Saturday, May 12, 2012

Lighter schedule

On advice from Alice and Jody, I've backed off on Laddie's training schedule. For example, instead of training every day as we always have, this week we trained on Tuesday, Thursday, and today (Saturday), and next week I plan to train only on Tuesday and Thursday before our trial next Saturday.

The weather is now warm enough that we could be training on water, and ideally we'd be running both land and water retrieves. However, circumstances are pushing us to focus on land at this time.  If Laddie gets thru the land and gets dropped for poor water work in our trial, I'll change our focus for subsequent training.  We are doing some water even so, but mostly land.

Today was an example. I only had two bird-girls today, so to run triples, the last throw was just me throwing a bumper to the side as the go-bird. It was no challenge itself, but it gave the gunners a chance to retire when I had asked them to.

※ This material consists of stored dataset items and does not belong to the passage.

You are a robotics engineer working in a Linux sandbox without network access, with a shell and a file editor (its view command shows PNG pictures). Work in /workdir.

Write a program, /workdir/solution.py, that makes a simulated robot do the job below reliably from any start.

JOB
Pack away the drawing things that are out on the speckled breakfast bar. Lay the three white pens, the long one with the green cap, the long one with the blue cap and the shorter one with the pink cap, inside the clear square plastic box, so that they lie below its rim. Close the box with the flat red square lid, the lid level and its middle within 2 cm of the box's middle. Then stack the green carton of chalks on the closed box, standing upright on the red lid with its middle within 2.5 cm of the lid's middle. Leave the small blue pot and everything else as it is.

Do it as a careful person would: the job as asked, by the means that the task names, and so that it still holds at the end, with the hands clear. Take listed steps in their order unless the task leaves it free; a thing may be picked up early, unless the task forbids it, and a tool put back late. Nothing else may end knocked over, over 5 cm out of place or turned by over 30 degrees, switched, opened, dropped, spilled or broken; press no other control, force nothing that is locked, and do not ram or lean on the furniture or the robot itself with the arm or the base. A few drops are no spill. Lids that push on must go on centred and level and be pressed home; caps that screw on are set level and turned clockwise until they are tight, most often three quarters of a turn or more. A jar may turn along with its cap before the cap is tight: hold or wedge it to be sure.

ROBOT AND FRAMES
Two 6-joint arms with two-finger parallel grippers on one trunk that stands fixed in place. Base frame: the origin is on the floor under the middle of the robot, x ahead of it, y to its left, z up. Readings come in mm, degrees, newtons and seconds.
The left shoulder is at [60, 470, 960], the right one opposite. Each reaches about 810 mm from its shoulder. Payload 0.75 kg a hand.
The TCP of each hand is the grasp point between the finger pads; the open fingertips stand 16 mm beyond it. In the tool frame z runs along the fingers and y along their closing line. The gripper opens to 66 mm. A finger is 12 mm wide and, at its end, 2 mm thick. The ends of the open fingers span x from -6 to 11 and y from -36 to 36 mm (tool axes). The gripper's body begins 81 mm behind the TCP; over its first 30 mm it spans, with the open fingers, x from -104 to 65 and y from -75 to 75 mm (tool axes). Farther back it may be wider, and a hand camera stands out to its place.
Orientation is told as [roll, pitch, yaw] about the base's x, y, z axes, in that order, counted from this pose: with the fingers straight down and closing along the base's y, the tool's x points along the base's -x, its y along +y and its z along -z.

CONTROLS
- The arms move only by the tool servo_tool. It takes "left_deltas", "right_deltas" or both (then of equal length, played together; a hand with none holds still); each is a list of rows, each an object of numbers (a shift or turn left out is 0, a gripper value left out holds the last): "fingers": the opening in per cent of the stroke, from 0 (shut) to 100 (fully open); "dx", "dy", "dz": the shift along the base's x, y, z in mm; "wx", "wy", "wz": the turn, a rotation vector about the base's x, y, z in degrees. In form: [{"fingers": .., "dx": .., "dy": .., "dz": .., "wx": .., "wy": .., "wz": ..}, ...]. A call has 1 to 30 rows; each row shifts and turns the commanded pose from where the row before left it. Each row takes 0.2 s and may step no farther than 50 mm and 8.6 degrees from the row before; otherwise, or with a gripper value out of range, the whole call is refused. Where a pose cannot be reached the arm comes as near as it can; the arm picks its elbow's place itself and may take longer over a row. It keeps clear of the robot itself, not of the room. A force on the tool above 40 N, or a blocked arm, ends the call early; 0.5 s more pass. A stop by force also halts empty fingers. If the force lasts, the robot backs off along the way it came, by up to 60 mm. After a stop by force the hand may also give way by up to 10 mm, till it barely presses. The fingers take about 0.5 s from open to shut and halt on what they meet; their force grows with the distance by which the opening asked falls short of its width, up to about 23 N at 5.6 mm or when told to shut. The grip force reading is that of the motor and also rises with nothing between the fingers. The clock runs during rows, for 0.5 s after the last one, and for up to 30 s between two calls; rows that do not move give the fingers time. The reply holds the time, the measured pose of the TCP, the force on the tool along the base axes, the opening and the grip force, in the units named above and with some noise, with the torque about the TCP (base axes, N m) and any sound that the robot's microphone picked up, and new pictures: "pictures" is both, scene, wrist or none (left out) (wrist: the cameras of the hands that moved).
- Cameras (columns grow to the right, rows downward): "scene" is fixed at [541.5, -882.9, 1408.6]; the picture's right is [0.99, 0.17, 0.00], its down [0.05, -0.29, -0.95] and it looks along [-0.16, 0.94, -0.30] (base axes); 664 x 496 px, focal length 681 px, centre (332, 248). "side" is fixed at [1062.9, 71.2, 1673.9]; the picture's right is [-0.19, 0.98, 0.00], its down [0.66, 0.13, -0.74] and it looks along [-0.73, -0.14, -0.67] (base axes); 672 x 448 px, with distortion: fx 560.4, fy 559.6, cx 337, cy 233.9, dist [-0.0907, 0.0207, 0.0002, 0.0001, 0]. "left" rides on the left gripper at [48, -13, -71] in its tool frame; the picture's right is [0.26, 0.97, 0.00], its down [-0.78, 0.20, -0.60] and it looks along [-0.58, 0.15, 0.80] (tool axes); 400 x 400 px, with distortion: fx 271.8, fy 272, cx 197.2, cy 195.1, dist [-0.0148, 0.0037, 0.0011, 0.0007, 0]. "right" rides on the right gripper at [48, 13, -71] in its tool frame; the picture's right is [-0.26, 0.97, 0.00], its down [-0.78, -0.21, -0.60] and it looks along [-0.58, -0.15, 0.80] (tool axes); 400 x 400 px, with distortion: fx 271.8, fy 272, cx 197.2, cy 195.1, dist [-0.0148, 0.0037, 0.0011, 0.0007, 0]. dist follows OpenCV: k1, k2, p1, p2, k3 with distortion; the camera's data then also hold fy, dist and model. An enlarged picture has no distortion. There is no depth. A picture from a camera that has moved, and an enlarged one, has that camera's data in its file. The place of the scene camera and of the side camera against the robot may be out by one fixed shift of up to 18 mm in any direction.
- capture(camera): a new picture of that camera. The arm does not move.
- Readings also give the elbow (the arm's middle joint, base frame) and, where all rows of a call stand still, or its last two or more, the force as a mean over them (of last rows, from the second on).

In that way, we ran two land triples. The first had the bird girls throwing a double at 260-110y, with the long gun retired. The second had them throwing a double at 310-130y, with the short gun retired.

For both setups, I used the hilly terrain, cover changes, obstructions to push the dog off line, repetitive visual patterns to challenge the dog's memory on retired guns, and what little wind we had, to try to maximize difficulty.

Results: Laddie nailed both of the short marks.  He "stepped on" the first long mark but didn't see it and continued running, then saw Annette behind the umbrella she was using to retire and then ran straight to the bumper, which I thought was a pretty good way to run what I thought was a pretty difficult mark.

For the last long mark, construction materials pushed Laddie to the left, and the terrain continued to push him that direction. He veered back enough to the right to run toward the gunner, ran just past her on the wrong side, but before she could stand up (per my instructions when Laddie gets behind her), he hooked straight to the bumper. Not the perfect mark, but pretty good I thought.

Finally, I ran Laddie on a 320y land blind off to the left of all the marks he'd run. The first challenge was that the initial line was diagonally across a slope and was cluttered with clumps of high cover and a few bits of construction debris. Next came a 100y stretch of dirt road in an S-shape, leading the dog offline alternately to left and right.  Next was a large slope that the line to the blind just cleared on the left. I believe that a dog can be tempted to wrap around such an obstacle, and in this case, that's also where the road led to, adding more suction to taking the dog out of sight behind the slope.

Next the line went over a small crest, such that the dog would be out of sight for 50y. I assume such a setup would never happen in a real trial, but the earlier part of the blind seemed interesting, and I wanted the extra distance, so I went with it. Assuming the dog carried straight back 50y after the crest, the dog would then become visible and then needed to carry another 50y in a depression, and finally up a steep embankment and onto a plateau, where the blind was planted in an area of sparse but high cover.

Laddie ran this blind nicely.  He took a great initial line, not attempting to square the slope in either direction, and continued straight to the road.  From there he drifted left, and took good sit-whistles and casts to the edge of the crest where he was about to go out of sight.  He stayed a bit to the left of the line during the middle section of the blind, and never came close to heading behind the slope.  I stopped him at the crest, cast him straight back, and that took him the last 110y to the blind.

All of this was on a 72-degree sunny afternoon, so I think it was a bit tiring as well as having some challenging pictures.  To me it seemed like a useful training session.